You may also be interested to know that my mother is returning to New York next week and would be delighted to have you stay with her. She will send a letter to your mother inviting you to accompany her.
Please disregard if this information is not of interest to you.
Sincerely,
Thomas Whitman
Evelyn reread the letter. She folded it up and let out a breath she hadn’t realised she was holding. The relief that it wasn’t a proposal from Charlie! She put the note back in the envelope. Then she took it out and read it again because perhaps she now had a plan that excited her more than the prospect of marriage to Charlie ever had.
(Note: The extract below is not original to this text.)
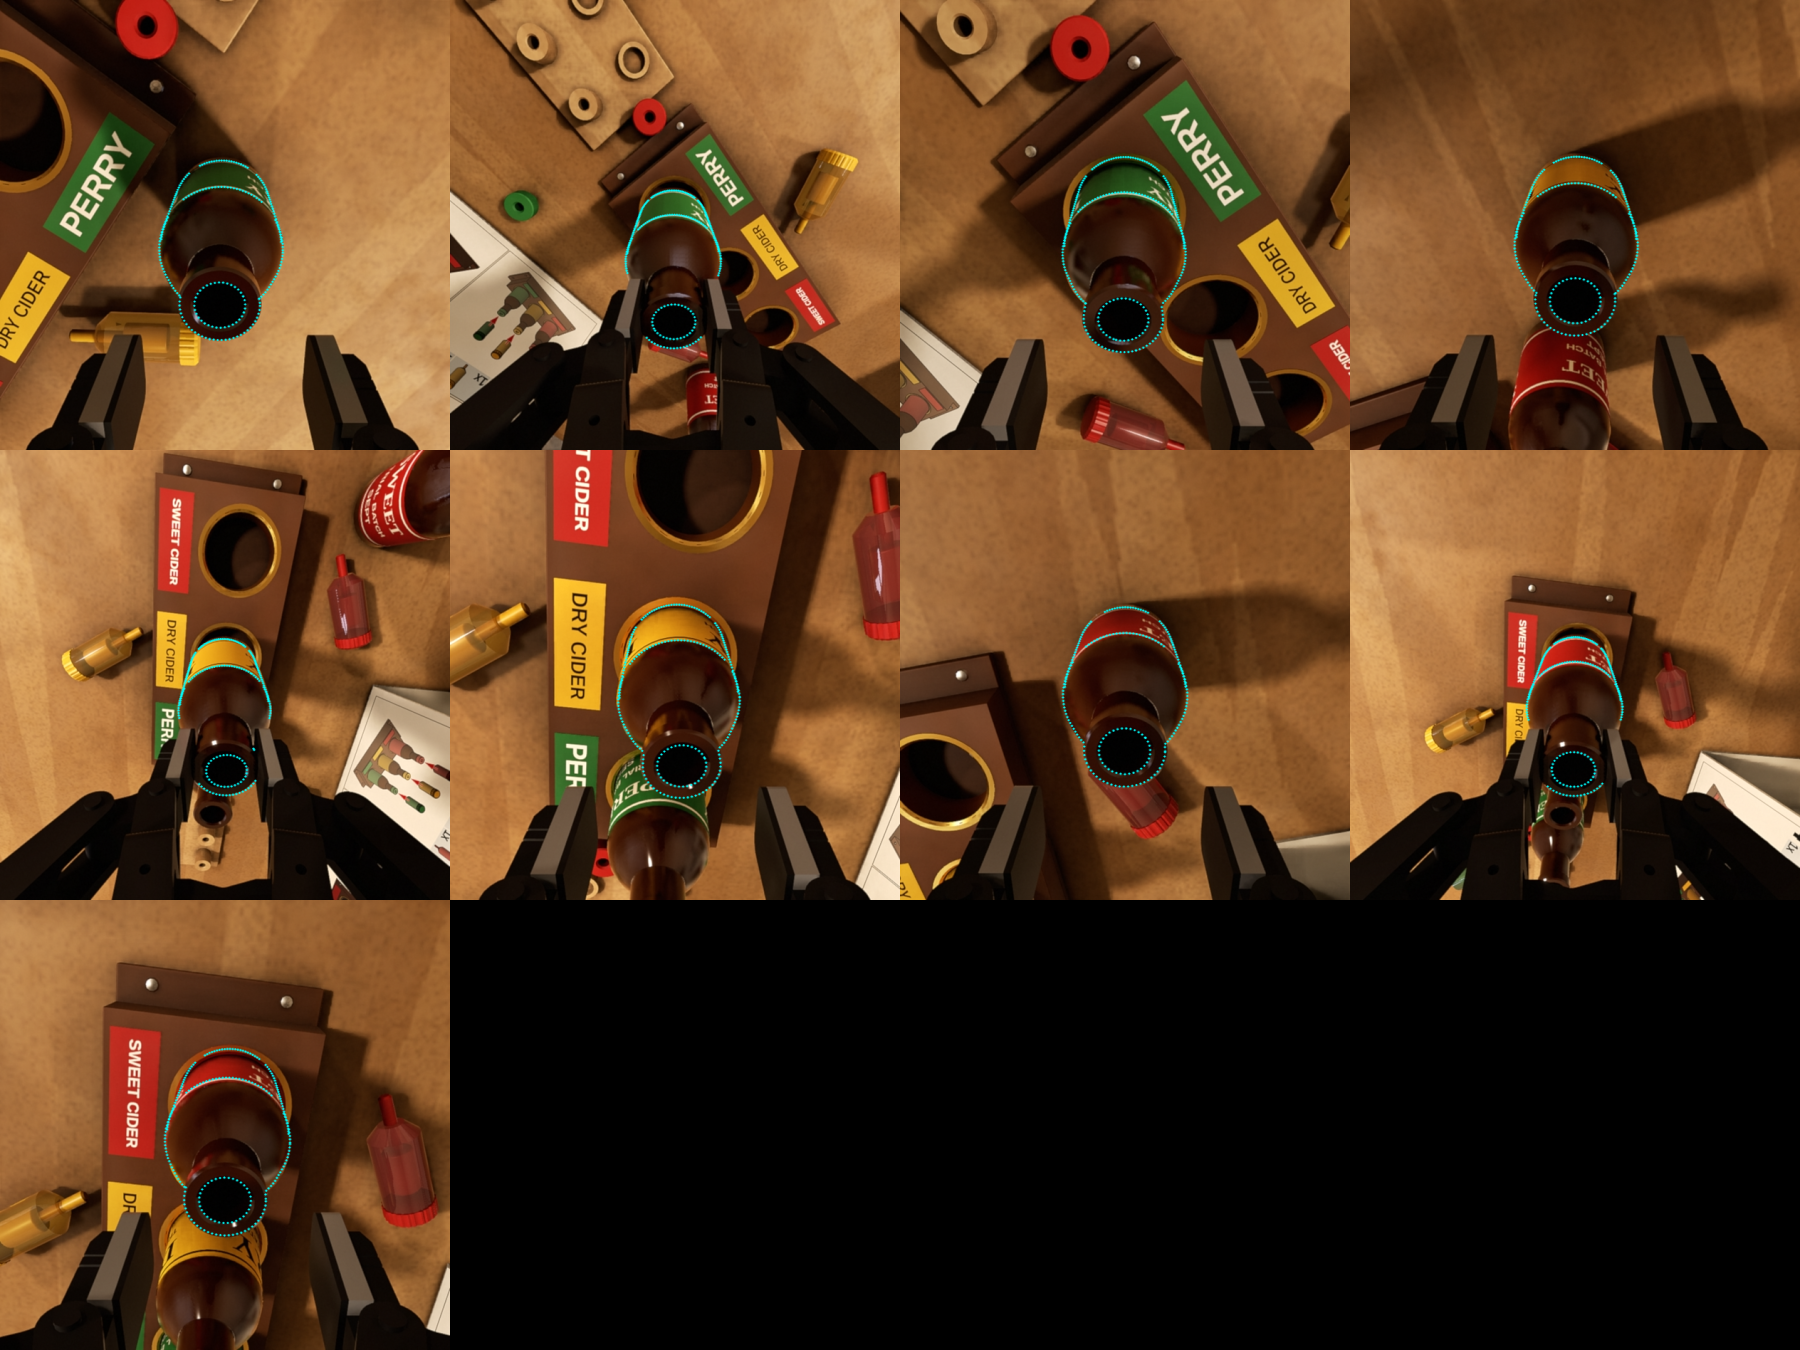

‘Thank you!’ she shouted excitedly at the Whitman house, even though she knew Thomas would never hear her. She couldn’t help but blow an impulsive kiss his way.
What if she went to New York to see what might be involved in pursuing this unlikely idea of becoming a doctor? She could test her interest and her strength. She’d say that she was going to New York to shop. No one had to know what her true plans were. Not until she knew which life she wanted to lead, and which life she was prepared to leave behind.
Chapter Four
‘What are you up to, my dear?’ Mabel Whitman asked as Evie settled beside her in the rear of the car, exactly a week after she’d received Thomas’s letter.
Evie blushed. ‘I hoped nobody thought I was up to anything.’ She looked out the window as the chauffeur picked up speed and Concord passed by in a rush of pastel, the colours of candy and cake and childhood. ‘My plans are probably very foolish.’